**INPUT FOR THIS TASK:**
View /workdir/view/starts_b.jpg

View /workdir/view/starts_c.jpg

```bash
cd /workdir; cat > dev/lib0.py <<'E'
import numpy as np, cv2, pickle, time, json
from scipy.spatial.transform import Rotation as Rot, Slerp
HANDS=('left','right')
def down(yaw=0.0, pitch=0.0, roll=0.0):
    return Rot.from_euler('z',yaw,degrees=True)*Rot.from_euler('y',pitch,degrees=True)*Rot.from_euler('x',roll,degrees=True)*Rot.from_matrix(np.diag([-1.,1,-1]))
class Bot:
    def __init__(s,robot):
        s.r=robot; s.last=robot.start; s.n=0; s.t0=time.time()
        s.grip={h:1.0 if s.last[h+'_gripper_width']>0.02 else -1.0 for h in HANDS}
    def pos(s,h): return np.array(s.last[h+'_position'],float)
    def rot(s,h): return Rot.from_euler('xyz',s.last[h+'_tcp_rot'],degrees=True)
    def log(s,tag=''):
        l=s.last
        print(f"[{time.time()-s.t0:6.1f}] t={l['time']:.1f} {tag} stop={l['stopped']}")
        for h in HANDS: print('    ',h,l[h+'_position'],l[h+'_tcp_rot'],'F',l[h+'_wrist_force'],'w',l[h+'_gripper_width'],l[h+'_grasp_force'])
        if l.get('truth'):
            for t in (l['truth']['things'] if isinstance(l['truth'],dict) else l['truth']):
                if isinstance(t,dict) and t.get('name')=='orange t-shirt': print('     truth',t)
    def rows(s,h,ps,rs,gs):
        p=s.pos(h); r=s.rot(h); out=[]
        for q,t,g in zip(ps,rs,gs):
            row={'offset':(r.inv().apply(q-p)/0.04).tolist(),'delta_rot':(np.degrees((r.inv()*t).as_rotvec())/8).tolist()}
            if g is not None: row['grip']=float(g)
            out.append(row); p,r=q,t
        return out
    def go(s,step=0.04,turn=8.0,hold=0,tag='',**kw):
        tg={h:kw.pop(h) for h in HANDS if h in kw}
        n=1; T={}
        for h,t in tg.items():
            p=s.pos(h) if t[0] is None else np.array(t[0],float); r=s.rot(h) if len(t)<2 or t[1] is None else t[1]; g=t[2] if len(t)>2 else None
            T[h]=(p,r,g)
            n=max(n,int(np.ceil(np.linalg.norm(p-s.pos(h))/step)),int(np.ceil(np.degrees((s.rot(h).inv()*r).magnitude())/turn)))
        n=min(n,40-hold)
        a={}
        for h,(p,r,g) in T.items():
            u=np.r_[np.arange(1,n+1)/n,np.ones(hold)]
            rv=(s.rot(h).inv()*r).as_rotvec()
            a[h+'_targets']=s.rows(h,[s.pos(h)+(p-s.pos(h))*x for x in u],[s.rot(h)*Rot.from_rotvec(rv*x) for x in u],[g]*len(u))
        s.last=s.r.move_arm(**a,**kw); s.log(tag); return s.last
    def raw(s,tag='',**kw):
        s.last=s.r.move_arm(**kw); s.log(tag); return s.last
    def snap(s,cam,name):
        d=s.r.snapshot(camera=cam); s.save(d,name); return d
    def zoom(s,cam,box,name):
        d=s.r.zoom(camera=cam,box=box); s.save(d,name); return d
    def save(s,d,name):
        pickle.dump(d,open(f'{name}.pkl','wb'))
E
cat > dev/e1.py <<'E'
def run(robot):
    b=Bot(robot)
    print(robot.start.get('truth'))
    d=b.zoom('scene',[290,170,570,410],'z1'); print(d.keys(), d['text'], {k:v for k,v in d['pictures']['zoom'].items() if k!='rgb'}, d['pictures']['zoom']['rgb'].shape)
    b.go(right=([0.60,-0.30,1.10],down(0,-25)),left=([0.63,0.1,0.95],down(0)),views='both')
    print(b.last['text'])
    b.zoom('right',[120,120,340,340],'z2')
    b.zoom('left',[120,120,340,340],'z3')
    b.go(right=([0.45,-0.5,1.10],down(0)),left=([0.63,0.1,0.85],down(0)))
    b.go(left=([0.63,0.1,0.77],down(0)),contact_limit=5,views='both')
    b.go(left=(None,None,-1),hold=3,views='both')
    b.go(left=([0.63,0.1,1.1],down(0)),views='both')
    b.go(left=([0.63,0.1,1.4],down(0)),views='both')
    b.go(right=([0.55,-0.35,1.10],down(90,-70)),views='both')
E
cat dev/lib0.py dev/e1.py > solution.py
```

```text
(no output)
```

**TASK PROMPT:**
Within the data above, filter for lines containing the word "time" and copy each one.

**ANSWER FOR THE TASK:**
import numpy as np, cv2, pickle, time, json
        s.r=robot; s.last=robot.start; s.n=0; s.t0=time.time()
        print(f"[{time.time()-s.t0:6.1f}] t={l['time']:.1f} {tag} stop={l['stopped']}")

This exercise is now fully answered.